A ideia não agradou à base governista. “Tirar da União é tirar da educação, da saúde etc”, afirmou Jucá, explicando que o governo utiliza os royalties na composição e no contingenciamento de recursos que garantam o superávit primário (economia ou reserva a ser utilizada no pagamento de juros da dívida pública). “No novo modelo do pré-sal vai haver o fundo social, e esses recursos irão para o fundo.” 

“Temos de tirar [a compensação das perdas de receita dos estados produtores] do bolo da União, que sempre fica com tudo”, disse o vice-líder do PSDB Alvaro Dias (PR), para quem a emenda “tem um lado de verdade que deve ser aproveitado”.

Educação

De outro lado, os senadores Cristovam Buarque (PDT-DF) e Tasso Jereissati (PSDB-CE) defendem que o dinheiro do pré-sal seja investido exclusivamente na educação. Os senadores argumentam que o petróleo é um bem que está em vias de extinção e que seus rendimentos devem ser aplicados em algo duradouro.

“Essa é a única forma de nós não cometermos o crime de roubarmos as nossas crianças, de roubarmos o nosso futuro. Queimar petróleo é roubar petróleo que deveria pertencer às crianças, que deveria pertencer ao futuro”, disse Cristovam em discurso proferido segunda-feira (22) na tribuna do plenário.

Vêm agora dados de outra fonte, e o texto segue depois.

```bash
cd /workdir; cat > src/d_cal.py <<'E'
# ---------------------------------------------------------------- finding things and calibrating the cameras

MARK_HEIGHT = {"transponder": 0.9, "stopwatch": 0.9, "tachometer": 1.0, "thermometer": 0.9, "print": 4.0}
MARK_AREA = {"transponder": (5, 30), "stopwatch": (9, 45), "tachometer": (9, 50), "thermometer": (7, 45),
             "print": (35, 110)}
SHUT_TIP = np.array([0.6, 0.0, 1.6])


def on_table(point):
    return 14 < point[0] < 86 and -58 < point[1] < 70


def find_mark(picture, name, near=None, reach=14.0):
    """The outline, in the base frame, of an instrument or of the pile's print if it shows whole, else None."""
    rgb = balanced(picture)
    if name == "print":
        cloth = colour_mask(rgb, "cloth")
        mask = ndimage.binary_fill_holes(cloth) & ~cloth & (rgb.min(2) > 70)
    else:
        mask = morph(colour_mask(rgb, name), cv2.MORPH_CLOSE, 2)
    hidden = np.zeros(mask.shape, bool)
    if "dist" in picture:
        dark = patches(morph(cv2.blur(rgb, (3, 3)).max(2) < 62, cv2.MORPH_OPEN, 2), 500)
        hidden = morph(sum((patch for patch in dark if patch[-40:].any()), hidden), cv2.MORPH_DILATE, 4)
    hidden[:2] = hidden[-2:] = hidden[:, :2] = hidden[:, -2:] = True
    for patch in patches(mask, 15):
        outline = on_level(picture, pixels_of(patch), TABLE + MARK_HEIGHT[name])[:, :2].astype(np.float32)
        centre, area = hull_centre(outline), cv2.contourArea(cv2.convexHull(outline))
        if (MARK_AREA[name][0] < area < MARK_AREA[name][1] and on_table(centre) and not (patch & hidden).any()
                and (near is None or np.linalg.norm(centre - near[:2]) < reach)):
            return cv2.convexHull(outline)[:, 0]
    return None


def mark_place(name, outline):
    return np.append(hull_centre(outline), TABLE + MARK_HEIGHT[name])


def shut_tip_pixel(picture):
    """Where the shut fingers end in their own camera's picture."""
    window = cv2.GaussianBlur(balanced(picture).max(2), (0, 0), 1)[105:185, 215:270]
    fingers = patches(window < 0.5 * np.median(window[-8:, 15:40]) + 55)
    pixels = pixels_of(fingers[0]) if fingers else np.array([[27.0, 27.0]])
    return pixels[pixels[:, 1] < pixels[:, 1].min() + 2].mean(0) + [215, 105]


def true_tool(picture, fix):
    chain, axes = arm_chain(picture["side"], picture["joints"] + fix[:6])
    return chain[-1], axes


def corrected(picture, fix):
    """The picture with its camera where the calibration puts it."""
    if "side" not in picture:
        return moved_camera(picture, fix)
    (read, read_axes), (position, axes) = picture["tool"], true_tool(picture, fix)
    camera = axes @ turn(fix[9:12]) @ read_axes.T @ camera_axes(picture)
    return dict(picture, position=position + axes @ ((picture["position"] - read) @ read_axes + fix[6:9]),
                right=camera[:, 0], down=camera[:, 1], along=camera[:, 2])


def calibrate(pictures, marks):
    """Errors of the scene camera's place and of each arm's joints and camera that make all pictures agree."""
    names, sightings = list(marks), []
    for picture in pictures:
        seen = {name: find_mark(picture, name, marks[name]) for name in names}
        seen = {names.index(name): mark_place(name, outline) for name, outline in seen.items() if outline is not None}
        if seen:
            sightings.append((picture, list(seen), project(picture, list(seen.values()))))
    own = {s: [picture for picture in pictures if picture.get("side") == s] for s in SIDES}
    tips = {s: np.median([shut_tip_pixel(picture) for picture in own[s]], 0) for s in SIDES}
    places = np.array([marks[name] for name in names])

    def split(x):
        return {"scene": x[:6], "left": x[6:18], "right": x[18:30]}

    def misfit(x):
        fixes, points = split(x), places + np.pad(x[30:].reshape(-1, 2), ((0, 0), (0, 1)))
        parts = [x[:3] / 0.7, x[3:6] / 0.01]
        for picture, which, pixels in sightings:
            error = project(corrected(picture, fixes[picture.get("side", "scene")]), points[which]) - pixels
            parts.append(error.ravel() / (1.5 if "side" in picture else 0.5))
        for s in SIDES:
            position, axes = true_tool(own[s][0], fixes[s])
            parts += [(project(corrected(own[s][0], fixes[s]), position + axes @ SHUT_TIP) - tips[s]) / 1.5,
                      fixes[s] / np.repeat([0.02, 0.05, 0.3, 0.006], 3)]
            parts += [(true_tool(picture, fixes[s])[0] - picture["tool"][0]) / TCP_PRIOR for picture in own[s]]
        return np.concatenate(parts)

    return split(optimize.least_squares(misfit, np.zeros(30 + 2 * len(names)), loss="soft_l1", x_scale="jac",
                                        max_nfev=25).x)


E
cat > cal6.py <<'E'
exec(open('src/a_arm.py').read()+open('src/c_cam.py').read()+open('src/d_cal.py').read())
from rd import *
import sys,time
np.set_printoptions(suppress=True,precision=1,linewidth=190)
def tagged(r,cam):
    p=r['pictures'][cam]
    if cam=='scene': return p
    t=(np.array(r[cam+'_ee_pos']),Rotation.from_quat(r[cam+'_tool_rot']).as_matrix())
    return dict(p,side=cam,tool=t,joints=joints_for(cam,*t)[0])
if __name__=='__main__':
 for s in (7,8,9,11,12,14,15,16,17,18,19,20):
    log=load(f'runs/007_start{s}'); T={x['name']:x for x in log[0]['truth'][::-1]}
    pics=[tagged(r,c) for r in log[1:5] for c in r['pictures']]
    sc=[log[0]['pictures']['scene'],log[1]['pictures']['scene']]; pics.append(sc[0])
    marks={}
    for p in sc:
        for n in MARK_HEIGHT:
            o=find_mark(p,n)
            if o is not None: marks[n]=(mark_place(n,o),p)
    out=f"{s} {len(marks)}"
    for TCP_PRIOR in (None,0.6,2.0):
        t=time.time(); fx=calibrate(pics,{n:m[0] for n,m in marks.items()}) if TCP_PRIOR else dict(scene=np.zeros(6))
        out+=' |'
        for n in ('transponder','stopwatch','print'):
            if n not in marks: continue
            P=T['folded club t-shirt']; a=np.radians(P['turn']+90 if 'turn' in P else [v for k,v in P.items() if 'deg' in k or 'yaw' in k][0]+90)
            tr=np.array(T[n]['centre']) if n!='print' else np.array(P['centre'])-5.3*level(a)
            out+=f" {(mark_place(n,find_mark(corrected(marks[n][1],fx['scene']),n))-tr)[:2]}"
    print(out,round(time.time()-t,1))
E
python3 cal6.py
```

“O petróleo tem dois problemas: ele se esgota e ele fica obsoleto dentro de alguns anos mais. Então, guardar o petróleo não se justifica”, acrescentou o ex-ministro da Educação do primeiro mandato do governo Lula. “A gente pensa que o petróleo tem valor, mas não tem nenhum valor. O valor vem da aplicação do conhecimento humano para que o petróleo se transforme em riqueza.”